Supreme Court of Oklahoma
Aug 6, 1913
39 Okla. 509 (Okla. 1913)

Opinion

No. 2699

Opinion Filed August 6, 1913. Rehearing Denied October 21, 1913.

1. CORPORATIONS — Issuance of Stock — Limitation. A corporation whose capital is limited by its charter, either in amount or number of shares, cannot issue valid certificates in excess of the limit thus prescribed. Section 1238, Rev. Laws 1910.

2. SAME — Overissue of Stock — Validity. Certificates of stock issued in violation of the statute are wholly valueless and void, without regard to the intent of the parties to the overissue.

3. SAME — Contracts — Ratification. Ratification in its correct sense is impossible equally of an illegal and a void contract; hence the acceptance of advancements on dividends on spurious stock cannot be considered as a ratification of a contract for the purchase of such stock, since the contract is illegal and void in its inception and incapable of ratification.

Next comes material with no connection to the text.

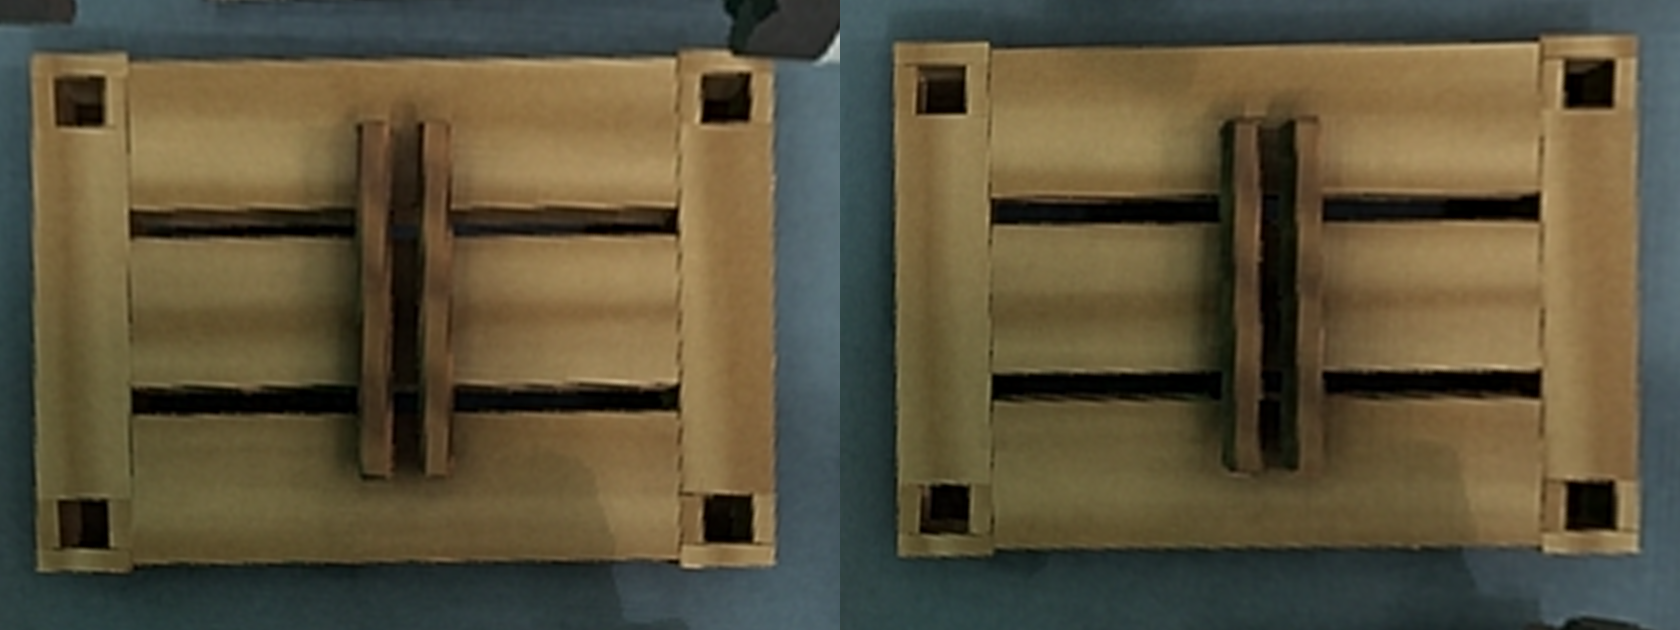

4. SAME — Validity. A contract of a corporation to issue stock in excess of the amount authorized by its charter is not voidable only but wholly void; it cannot be ratified by either party; no performance on either side can give the unlawful contract any validity or be the foundation of any right of action based upon it.

5. CANCELLATION OF INSTRUMENTS — Complaint — "Offer to Restore" — Sufficiency. In an action for rescission and cancellation of a deed obtained by fraud and without consideration, an allegation in the petition that the plaintiff be charged with so-called dividends received by him and credited with the value of the reasonable use and occupation of the lands conveyed, where the deed was executed in pursuance of a void contract, is a sufficient "offer to restore" within the meaning of section 986, Rev. Laws 1910.

(Syllabus by Sharp, C.)

Error from Superior Court, Oklahoma County; A. N. Munden, Judge.

Action by C. C. Pruitt against the Oklahoma Steam Baking Company and others. Judgment for defendants, and plaintiff brings error. Reversed and remanded.

Wiley Jones, for plaintiff in error.

Everest, Smith Campbell, for defendants in error.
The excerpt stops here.